Sjösten NM, Salonoja M, Piirtola M, Vahlberg TJ, Isoaho R, Hyttinen HK, Aarnio PT, Kivelä SL. Eur. J. Public Health 2007; 17(5): 464-470.

Affiliation

Institute of Clinical Medicine, Family Medicine, University of Turku, Turku, Finland. (maapii@utu.fi)

Copyright

(Copyright © 2007, Oxford University Press)

DOI

10.1093/eurpub/ckl272

PMID

17208952

Abstract

BACKGROUND: Overall adherence rates have usually been reported in fall prevention studies, but predictors of adherence have rarely been described. The aim of this study was to determine the adherence rates and the predictors of adherence in four key activities of a multifactorial fall prevention trial. METHODS: This study is part of a multifactorial fall prevention programme implemented among the 65-year-old or older community-dwelling aged who had fallen at least once during the previous 12 months. Subjects (n = 591) were randomly assigned to an intensive prevention programme or to a counselling group. Four key activities of prevention programme included physical exercise in small groups, psychosocial group activities, lectures and home exercises. Associations between adherence rates and potential predictors were analysed using cumulative logistic regression. RESULTS: The mean adherence rate was 58% in the physical exercise groups, 25% in the psychosocial groups and 33% in lectures. Subjects performed home-exercises on average 11 times per month.
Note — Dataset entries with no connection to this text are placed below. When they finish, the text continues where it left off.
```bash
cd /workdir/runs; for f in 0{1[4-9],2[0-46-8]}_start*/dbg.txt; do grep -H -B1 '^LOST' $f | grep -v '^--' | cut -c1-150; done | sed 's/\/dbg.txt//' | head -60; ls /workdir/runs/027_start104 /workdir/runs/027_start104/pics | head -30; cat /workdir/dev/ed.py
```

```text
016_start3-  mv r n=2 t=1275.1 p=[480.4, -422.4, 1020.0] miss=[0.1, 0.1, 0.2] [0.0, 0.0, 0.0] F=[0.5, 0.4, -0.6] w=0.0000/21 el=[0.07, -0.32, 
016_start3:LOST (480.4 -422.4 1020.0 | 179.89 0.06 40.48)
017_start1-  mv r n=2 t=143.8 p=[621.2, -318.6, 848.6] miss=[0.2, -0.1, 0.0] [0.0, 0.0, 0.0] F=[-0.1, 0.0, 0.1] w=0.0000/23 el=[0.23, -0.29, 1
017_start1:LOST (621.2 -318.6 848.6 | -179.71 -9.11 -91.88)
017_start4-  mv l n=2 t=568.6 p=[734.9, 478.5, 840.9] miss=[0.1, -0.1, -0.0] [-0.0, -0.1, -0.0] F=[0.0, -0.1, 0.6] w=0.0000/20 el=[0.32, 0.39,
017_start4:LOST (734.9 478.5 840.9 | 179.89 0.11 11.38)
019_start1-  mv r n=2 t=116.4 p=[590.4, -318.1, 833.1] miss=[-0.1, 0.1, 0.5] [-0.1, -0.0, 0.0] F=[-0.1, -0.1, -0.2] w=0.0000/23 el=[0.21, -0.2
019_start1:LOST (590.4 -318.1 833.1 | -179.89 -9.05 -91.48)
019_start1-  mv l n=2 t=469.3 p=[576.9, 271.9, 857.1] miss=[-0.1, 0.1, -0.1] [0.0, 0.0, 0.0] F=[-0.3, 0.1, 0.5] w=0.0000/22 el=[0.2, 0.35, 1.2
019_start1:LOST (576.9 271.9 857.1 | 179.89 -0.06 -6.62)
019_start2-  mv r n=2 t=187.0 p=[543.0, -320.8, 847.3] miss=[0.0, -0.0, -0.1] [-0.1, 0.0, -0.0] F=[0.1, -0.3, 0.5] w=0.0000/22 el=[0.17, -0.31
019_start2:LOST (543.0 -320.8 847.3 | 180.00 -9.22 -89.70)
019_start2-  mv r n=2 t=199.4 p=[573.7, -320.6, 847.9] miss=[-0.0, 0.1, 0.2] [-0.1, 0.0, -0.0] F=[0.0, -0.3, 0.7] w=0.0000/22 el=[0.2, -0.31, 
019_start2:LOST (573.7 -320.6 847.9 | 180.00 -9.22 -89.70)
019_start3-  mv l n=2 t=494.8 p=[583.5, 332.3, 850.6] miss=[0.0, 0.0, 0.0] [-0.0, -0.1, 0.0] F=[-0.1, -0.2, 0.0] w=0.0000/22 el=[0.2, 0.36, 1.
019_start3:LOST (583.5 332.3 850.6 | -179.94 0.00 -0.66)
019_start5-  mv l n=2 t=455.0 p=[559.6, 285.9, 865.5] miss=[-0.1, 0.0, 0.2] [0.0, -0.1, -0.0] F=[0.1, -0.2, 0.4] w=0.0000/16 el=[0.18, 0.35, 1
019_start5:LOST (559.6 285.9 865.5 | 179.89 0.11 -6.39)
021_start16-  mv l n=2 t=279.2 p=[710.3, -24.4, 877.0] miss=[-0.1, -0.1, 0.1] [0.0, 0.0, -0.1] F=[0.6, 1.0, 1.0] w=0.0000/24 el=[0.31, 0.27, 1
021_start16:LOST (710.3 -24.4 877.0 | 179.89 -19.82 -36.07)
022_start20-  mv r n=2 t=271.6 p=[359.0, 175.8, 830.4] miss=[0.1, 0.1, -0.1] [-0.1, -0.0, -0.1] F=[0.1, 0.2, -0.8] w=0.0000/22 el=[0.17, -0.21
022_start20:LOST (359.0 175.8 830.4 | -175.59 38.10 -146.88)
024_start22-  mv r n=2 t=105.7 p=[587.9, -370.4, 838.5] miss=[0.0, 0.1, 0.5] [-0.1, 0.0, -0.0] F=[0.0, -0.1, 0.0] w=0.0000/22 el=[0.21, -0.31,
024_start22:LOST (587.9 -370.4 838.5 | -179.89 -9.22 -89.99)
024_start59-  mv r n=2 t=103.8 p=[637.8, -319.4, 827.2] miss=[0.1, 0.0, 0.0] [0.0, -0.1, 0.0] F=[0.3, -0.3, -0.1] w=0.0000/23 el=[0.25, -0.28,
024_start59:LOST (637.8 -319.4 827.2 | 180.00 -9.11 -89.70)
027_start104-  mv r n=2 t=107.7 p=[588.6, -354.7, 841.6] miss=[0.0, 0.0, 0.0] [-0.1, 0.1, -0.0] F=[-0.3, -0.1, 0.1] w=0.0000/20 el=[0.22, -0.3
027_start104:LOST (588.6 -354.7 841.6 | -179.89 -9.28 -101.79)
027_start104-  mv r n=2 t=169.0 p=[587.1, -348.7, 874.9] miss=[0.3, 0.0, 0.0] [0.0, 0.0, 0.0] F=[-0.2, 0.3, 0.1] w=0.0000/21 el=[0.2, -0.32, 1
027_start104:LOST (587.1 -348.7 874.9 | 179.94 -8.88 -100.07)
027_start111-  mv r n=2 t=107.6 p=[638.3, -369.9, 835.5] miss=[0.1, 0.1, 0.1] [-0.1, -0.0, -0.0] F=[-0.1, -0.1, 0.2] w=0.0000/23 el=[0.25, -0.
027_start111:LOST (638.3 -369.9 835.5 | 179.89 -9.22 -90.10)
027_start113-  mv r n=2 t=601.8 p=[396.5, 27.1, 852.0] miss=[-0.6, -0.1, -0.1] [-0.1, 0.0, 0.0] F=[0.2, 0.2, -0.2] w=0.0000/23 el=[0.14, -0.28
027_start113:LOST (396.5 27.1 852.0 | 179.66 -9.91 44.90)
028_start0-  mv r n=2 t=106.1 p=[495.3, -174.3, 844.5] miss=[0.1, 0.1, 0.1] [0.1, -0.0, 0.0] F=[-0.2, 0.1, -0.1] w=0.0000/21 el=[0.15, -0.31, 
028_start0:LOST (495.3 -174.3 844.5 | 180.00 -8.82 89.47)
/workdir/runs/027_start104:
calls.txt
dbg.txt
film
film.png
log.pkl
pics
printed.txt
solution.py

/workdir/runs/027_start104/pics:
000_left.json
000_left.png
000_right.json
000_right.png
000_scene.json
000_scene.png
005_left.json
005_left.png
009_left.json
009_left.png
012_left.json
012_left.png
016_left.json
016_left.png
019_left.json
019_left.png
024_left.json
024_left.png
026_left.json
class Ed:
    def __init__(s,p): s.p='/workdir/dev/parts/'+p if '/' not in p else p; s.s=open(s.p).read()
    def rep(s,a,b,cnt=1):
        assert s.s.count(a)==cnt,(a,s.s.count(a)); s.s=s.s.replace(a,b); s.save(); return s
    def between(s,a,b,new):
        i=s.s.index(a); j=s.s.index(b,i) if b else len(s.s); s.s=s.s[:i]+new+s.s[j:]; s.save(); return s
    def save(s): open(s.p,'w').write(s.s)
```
In multivariate analyses, infrequent feelings of loneliness, low self-perceived probability of falling at home and good physical functional abilities were significant predictors of active physical exercise group adherence. Good physical and cognitive functional abilities predicted active psychosocial group adherence. Female gender and good physical and cognitive functional abilities predicted more active lecture adherence. CONCLUSION: Persons with the poorest physical, cognitive and psychological functional abilities representing the part of the population at highest risk of falling do not seem reachable in multifactorial risk-based intervention.